L'antidoping indaghi la zona grigia

Uscito il dossier che smaschera Armstrong. La fine di un mito. Ma non basta cacciare gli atleti, bisogna bonificare l'humus in cui crescono.

11/10/2012
Lance Armstrong. (Ansa).
Lance Armstrong. (Ansa).

Il caso Armstrong, ma anche in modo diverso il caso Schwazer, con l’antidoping che alla fine non risparmia i migliori, sono stati a loro modo una lezione. Ci dicono che tanto, tantissimo, scappa alle maglie del controllo, ma non tutto. E in quel tutto, se del caso, si rastrellano anche i grandissimi. Ma, a differenza che in altri ambiti in cui si cercano con spasmodica ansia indecenti salvacondotti, qui i miti, quando vengono beccati con le mani nella marmellata, crollano davvero.

C’è di più, la caduta nella sua tragica potenza mediatica è un messaggio più forte di qualunque pubblicità progresso: dall’alto si cade peggio e ci si fa male. A differenza del passato i nodi vengono al pettine a lungo. Non bastano, come bastavano anni fa, ritiri strategici a stendere l’oblio sulle indecenze del passato: i controlli ora sono retroattivi, ogni volta che si trova una cartina di tornasole nuova che smaschera una nuova sostanza si può tornare a indagare sui risultati del tempo che fu, i campioni organici vengono conservati per anni e rianalizzati se indizi significativi lo richiedono.
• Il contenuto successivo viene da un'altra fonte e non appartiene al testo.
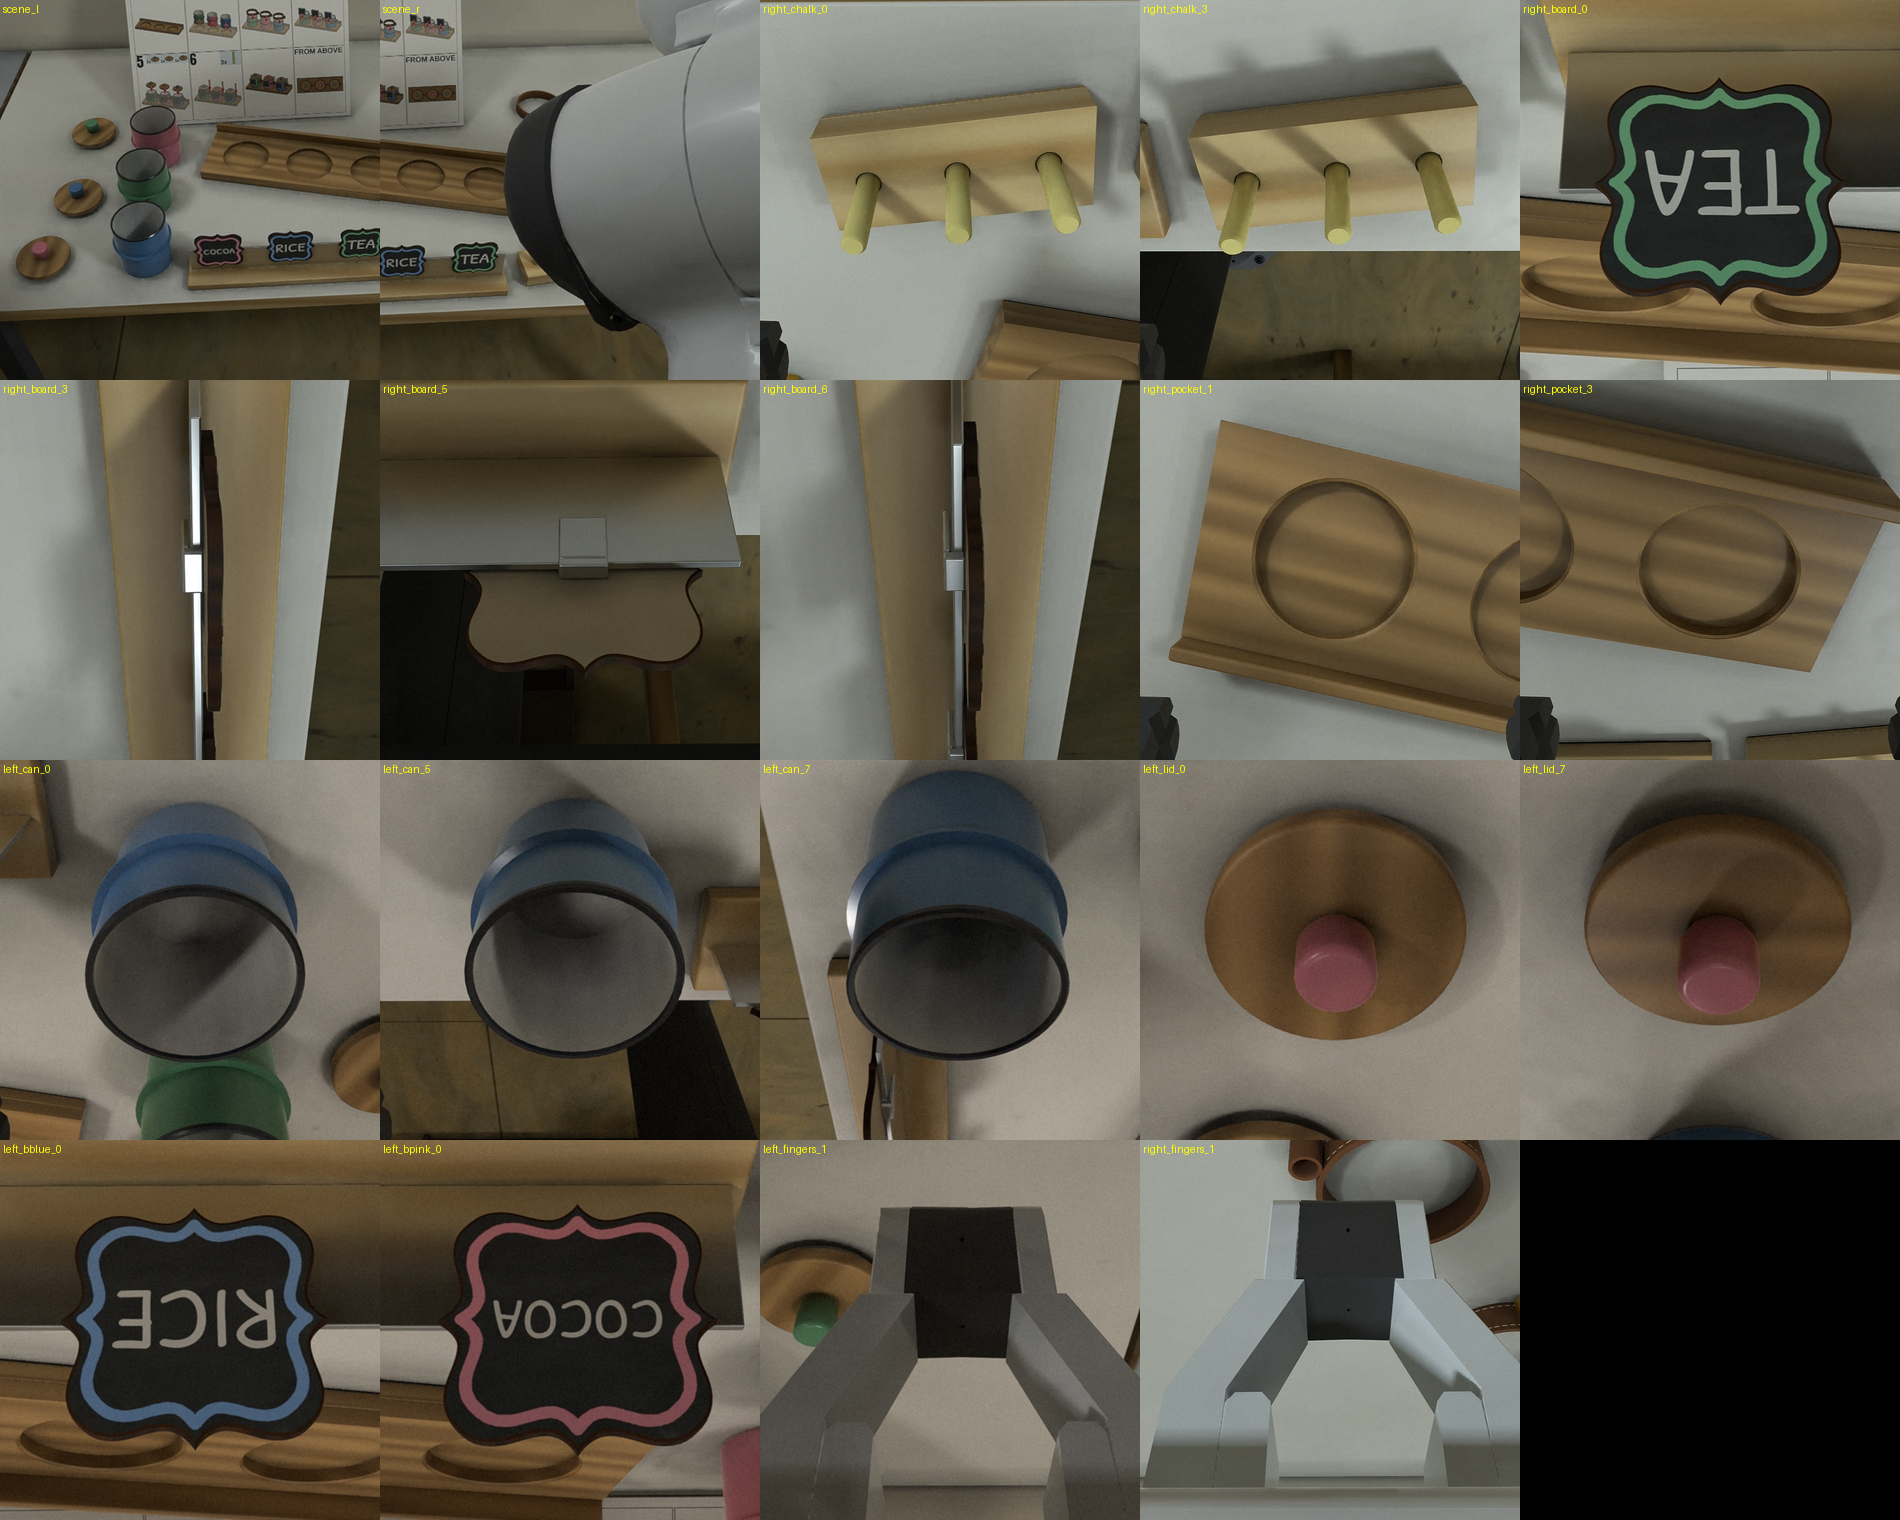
L’effetto collaterale di tutto questo potrebbe essere l’implosione: c’è il rischio concreto che il pubblico si disamori a uno sport che, tra scommesse, doping e affari sporchi assortiti, lasci non all’apparenza ma nei fatti i suoi risultati in standby per anni. Di qui la tentazione dei tifosi, che come tutti gli innamorati faticano ad aprire gli occhi, di fingere di non vedere, di sostenere essi stessi l’insabbiamento, per non dover prendere coscienza dei propri sentimenti mal riposti.

È una tentazione che non si può e non si deve assecondare. Lo sport è un gioco e senza regole muore. Anche se si aprisse – come molti ingenuamente o per saturazione chiedono – al liberismo farmacologico, non si risolverebbe il problema: sarebbe una foglia di fico incapace di nascondere gare che tutti sanno falsate. I più pessimisti sostengono che già siano così, che quello che sfugge, o che si lascia sfuggire in discipline malcontrollate, sia infinitamente superiore rispetto a quello che si trova, che la punta del’iceberg sia infinitamente più piccola della superficie sommersa.

Se anche fosse, ma non è una buona ragione per arrendersi al malaffare, sarebbe come dire che è meglio smettere di dare la caccia ai mafiosi o ai corrotti perché tanto qualcuno sfuggirà sempre. Il doping come la mafia, come la corruzione, vive della retorica del così fan tutti, del consenso della cosiddetta zona grigia. Ecco, se l’antidoping ha un limite è nella caccia alla zona grigia: troppo spesso  ci si limita a squalificare l’atleta pescato positivo, ma ci si preoccupa troppo poco del brodo di coltura, medico, tecnico, culturale, dirigenziale, in cui la positività è maturata, del clima omertoso che la protegge.

Forse è ora di smettere di giocare allo scaricabarile dicendo, come si fa, che in certi sport si trova più che in altri perché si controlla di più: se anche fosse vero, sbaglia chi non controlla, perché se quando si controlla si trova, in politica come nello sport, l’alibi dell’accanimento si svuota da sé.

E forse non è nemmeno così vero che sia il pubblico, affamato di sangue, a “pretendere” imprese disumane. Quando il nuoto abolì i costumi di gomma si disse che il pubblico avrebbe abbandonato i nuotatori che avessero vinto andando un po’ più piano. E invece, che si sappia, nessuno si è stracciato le vesti per qualche primato in meno.